Nel caso di indebita ritenzione di somme ricevute dall’erario per il compimento di un pubblico ufficio o nell’omessa restituzione di denaro statale, i rei erano assoggettati a una pena pecuniaria pari alla somma non restituita aumentata di 1/3.
Ad Augusto risale anche l’istituzione di due nuovi tribunali permanenti:
a) per i reati di adulterio: fondamentale è la lex Iulia de adulteriis coercendi con cui l’adulterio fu per la prima volta attratto nell’ambito dei crimini pubblici.
La legge puniva l’unione sessuale sia con donna maritata, sia con donna non maritata di onesta condizione , nonché lo sfruttamento e favoreggiamento di detti crimini. In alcuni casi era riconosciuto al padre e al marito della donna il diritto di farsi giustizia da sé: il padre poteva uccidere la propria figlia adultera insieme al suo amante se li coglieva sul fatto in casa propria o in casa del genero; il marito poteva uccidere solo l’amante della moglie sorpreso in flagrante nella propria casa, a condizione che si trattasse di persona di bassa condizione sociale.

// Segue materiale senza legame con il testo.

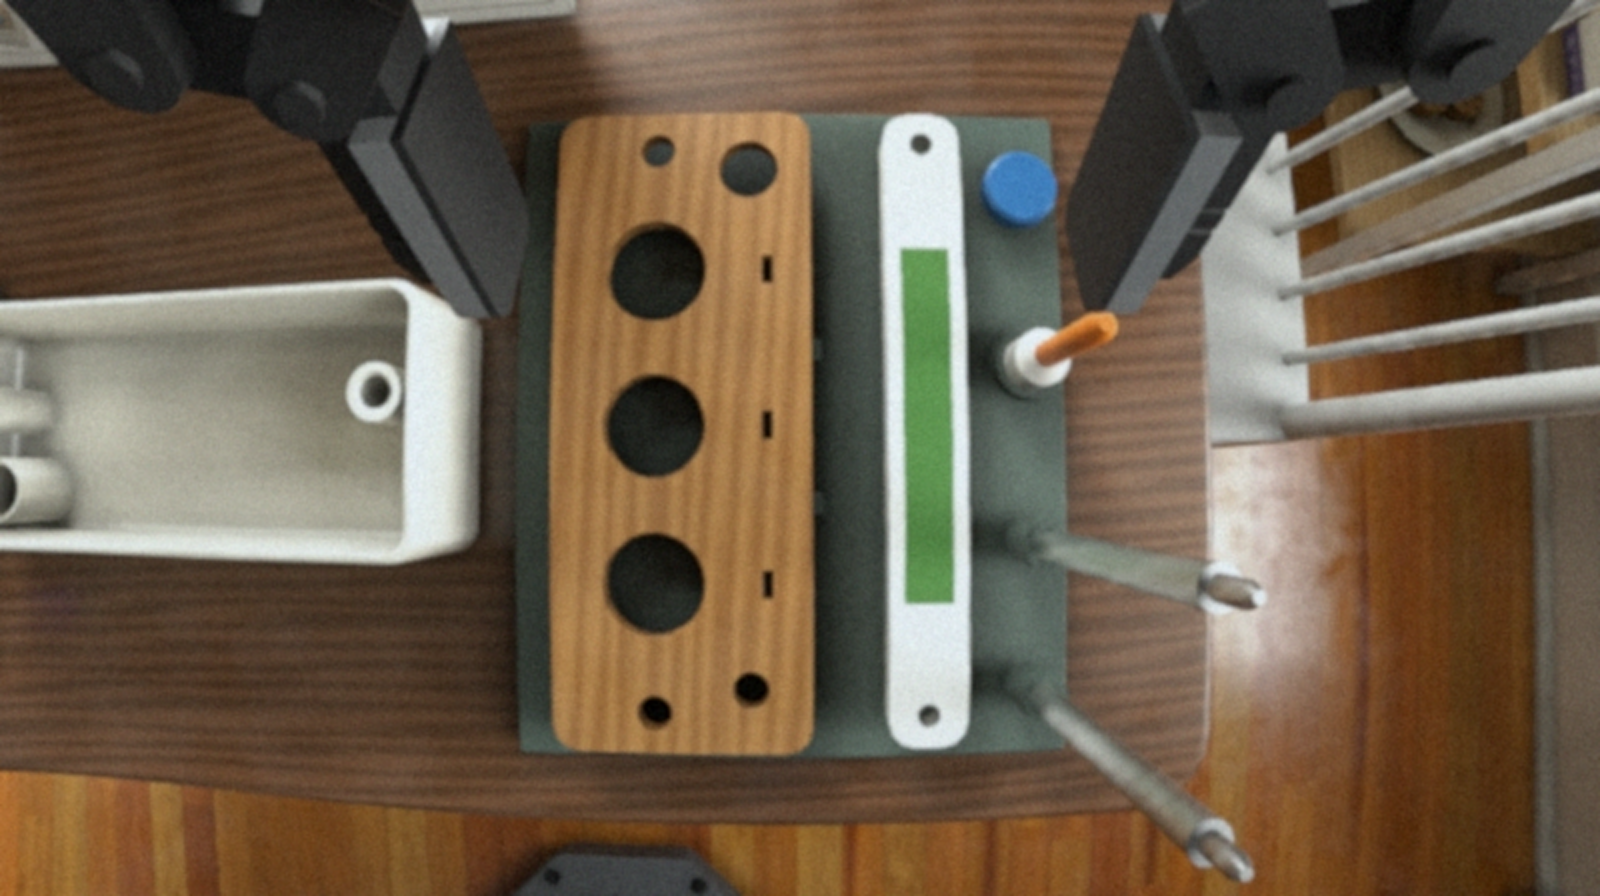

Fuori di questi casi doveva precedersi per via giudiziaria. L’accusa era sperimentabile dal marito e dal padre dell’adultera. Il marito non poteva perdonare la donna e mettere a tacere il fatto, perché:
→ se non scioglieva il matrimonio era ritenuto colpevole di lenocinio (sfruttamento o favoreggiamento della prostituzione)
→ se non intentava l’accusa entro 60 giorni dal divorzio questa poteva essere promossa da qualsiasi cittadino per il periodo di 4 mesi utili
La procedura era rigorosa: in essa si drogava anche al principio generale che lo schiavo non potesse testimoniare contro il proprio padrone. I rei erano puniti con la delegazione in isole diverse ; la donna subiva la confisca della metà della dote e di 1/3 dei beni parafernali (oggetti personali non facenti parte della dote), l’uomo la confisca della metà del patrimonio.
b) per i crimini annonari: fondamentale è la lex Iulia de annona che rese perseguibile a mezzo di un’apposita quaestio ogni azione a danno dell’approvvigionamento alimentare di Roma e la formazione di cartelli per il rincaro dei prezzi delle derrate, punendo i trasgressori con una pena pecuniaria. Questa legge fu ben presto soppiantata dai tribunali straordinari dei funzionari imperiali.